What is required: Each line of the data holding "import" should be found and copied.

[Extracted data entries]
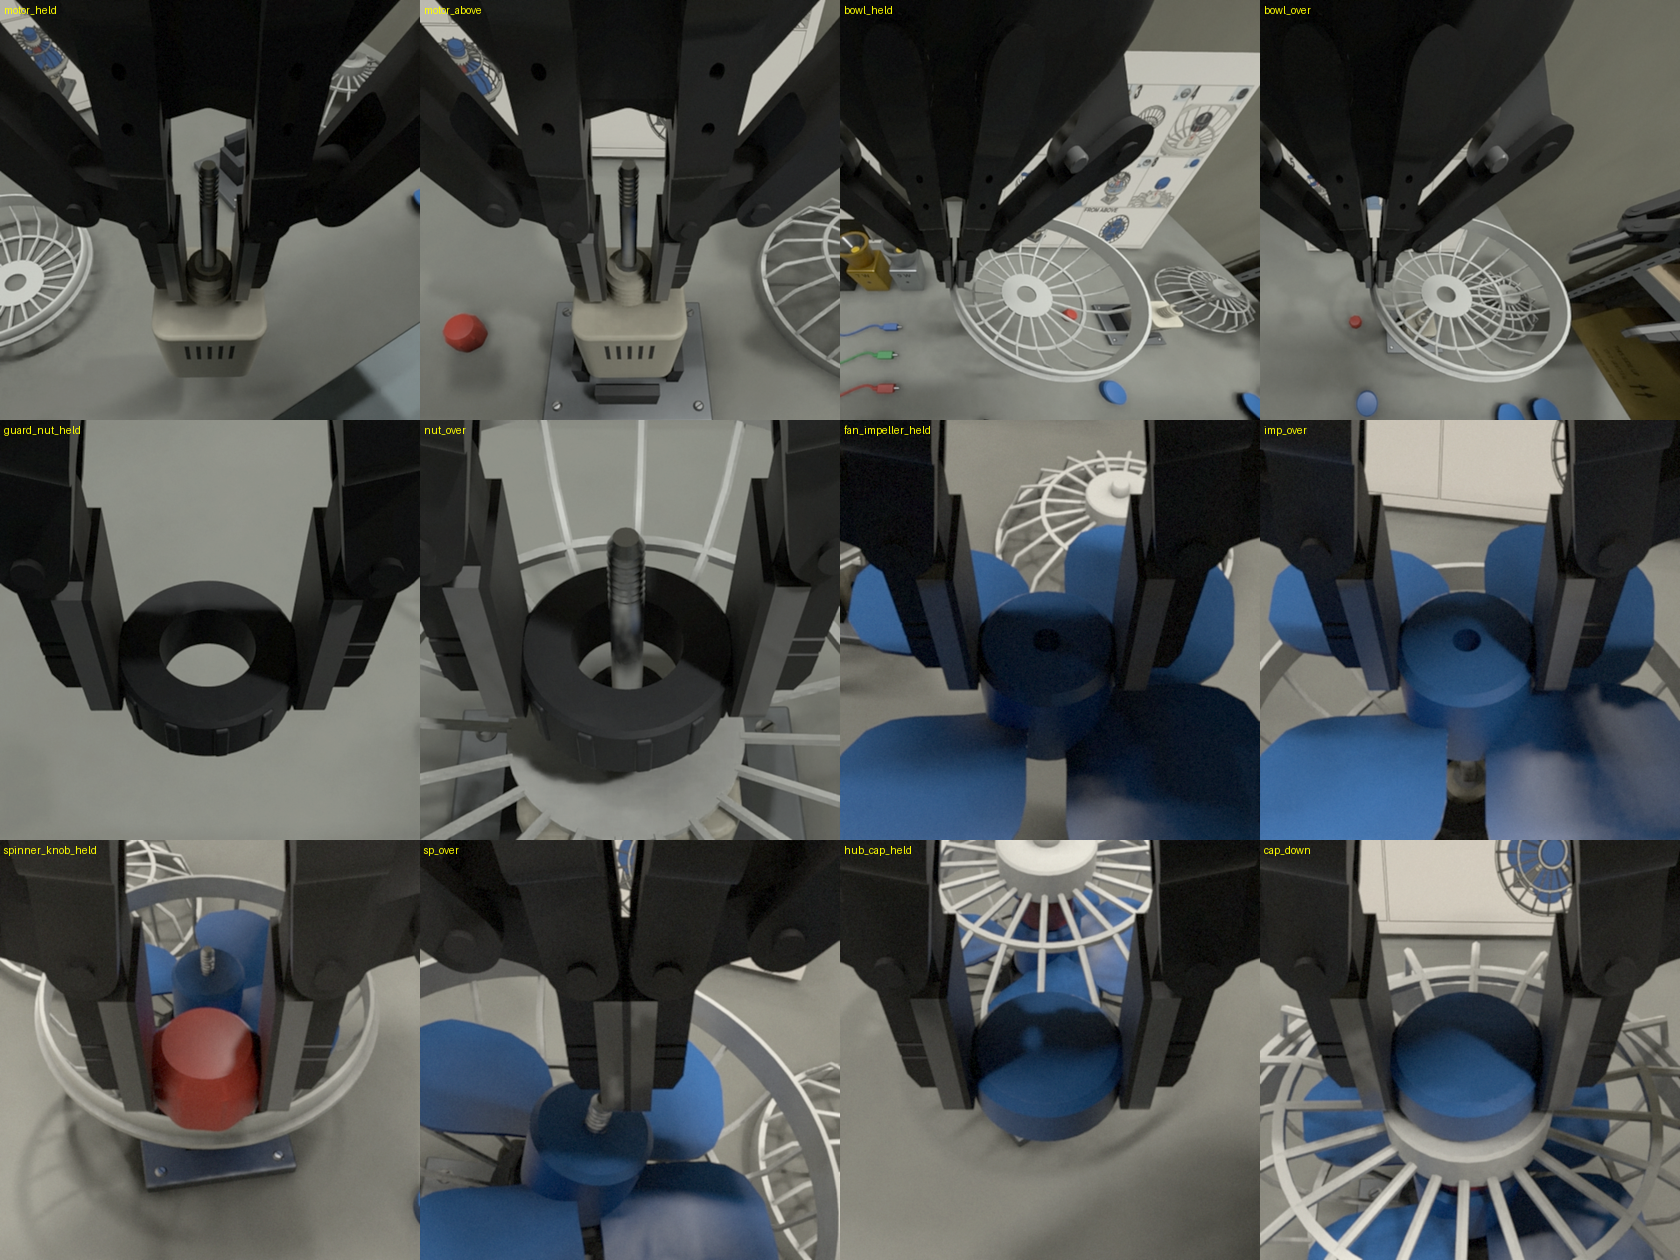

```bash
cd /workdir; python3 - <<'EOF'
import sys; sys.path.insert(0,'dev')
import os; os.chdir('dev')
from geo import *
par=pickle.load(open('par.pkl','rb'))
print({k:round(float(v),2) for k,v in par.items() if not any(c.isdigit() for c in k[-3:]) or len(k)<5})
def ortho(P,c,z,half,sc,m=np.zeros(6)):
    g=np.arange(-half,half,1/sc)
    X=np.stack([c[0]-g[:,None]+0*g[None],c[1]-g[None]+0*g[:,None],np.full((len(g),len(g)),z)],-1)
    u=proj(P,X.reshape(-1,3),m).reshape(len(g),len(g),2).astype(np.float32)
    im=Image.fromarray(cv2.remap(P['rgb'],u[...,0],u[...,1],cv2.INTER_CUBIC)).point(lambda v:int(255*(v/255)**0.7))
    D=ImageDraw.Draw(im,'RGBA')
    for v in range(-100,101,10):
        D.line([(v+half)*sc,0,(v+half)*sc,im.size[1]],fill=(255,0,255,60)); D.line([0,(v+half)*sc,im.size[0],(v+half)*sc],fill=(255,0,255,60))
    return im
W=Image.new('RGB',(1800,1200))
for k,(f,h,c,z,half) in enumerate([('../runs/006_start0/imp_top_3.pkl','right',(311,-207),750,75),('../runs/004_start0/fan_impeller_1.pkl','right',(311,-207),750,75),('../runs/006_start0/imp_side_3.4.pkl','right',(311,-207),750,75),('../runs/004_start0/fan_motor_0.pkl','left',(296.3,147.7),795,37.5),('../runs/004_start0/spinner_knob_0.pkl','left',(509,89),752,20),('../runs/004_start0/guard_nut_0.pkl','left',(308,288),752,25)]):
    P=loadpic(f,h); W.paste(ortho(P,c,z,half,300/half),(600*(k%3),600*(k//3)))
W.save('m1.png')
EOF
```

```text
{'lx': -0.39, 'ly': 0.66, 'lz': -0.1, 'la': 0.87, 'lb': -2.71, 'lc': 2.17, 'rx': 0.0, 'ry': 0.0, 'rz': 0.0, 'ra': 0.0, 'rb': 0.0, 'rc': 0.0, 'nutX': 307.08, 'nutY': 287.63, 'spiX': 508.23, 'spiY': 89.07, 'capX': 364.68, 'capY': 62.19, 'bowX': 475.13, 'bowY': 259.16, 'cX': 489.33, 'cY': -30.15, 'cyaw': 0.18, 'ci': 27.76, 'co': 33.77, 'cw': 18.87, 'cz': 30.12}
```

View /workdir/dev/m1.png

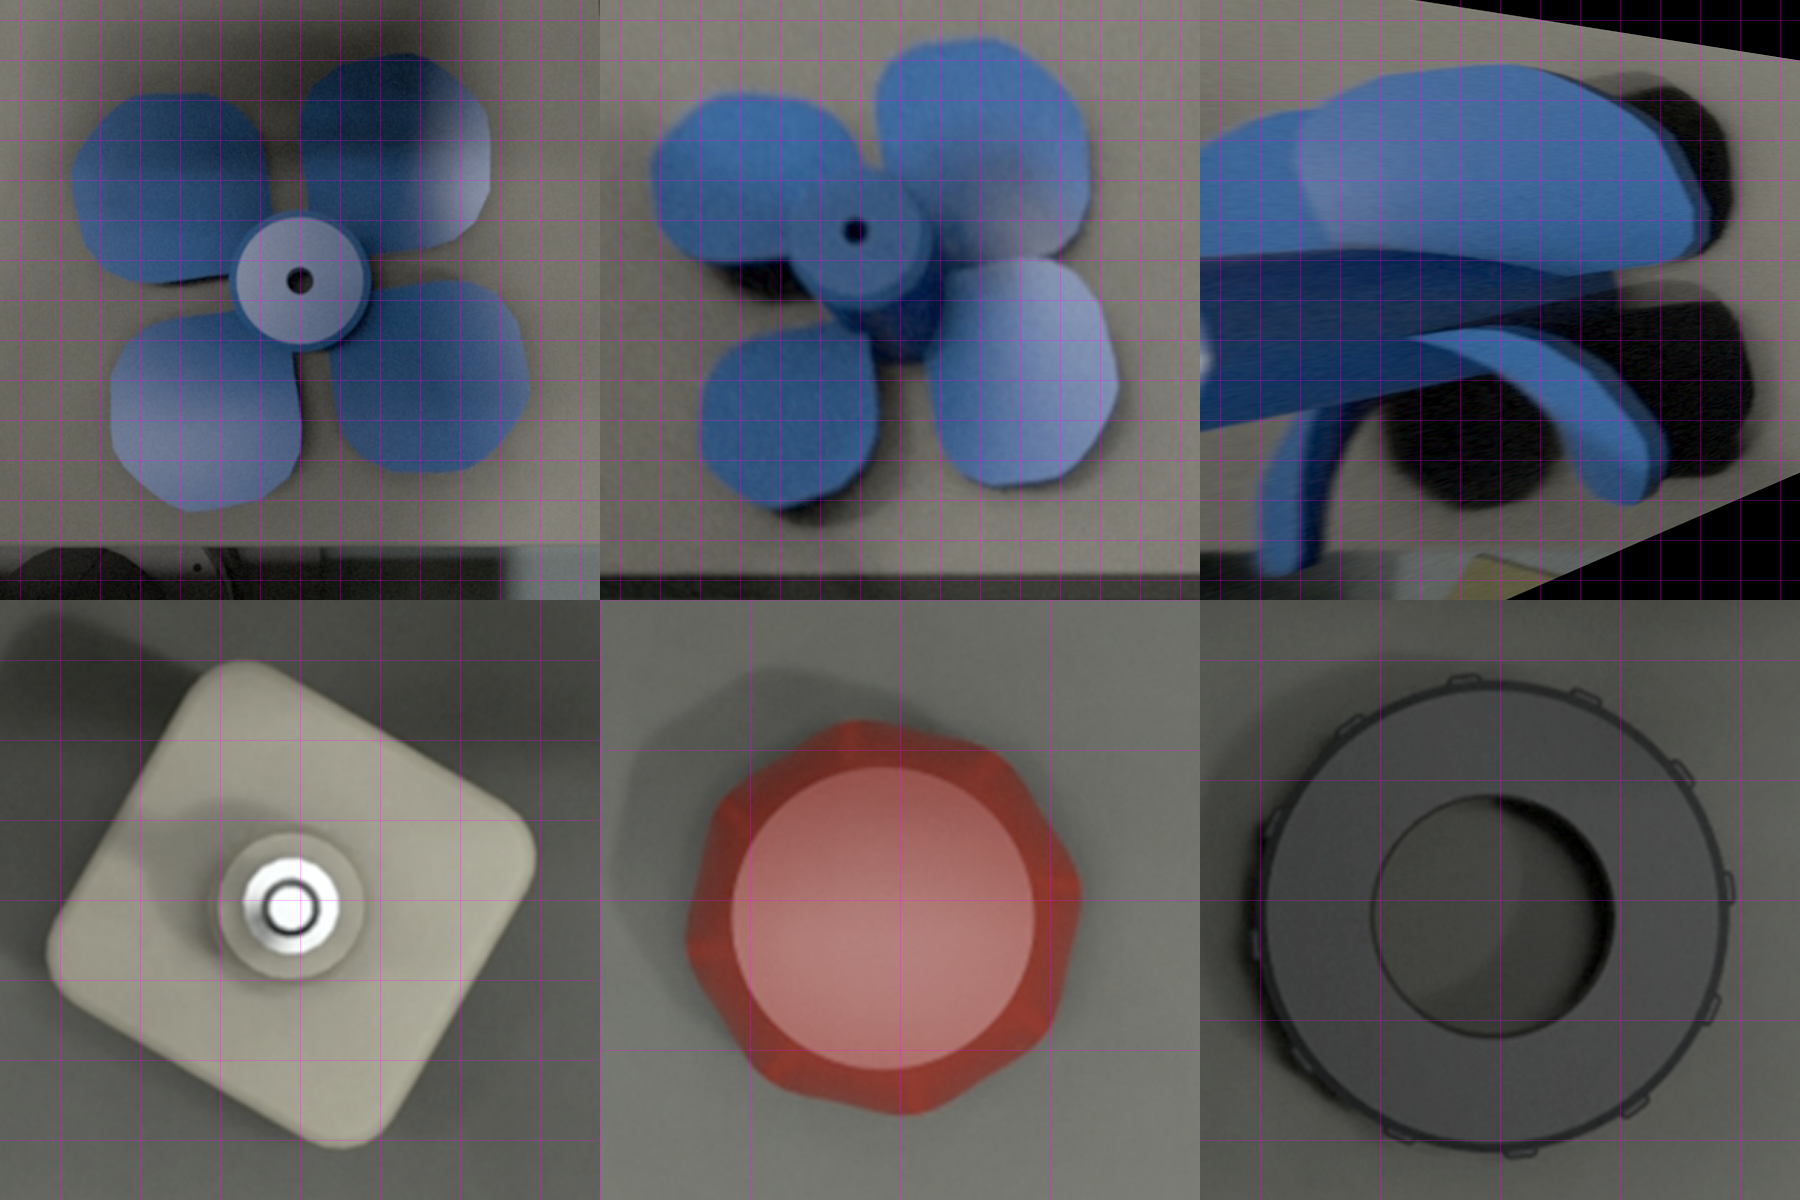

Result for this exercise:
import sys; sys.path.insert(0,'dev')
import os; os.chdir('dev')
from geo import *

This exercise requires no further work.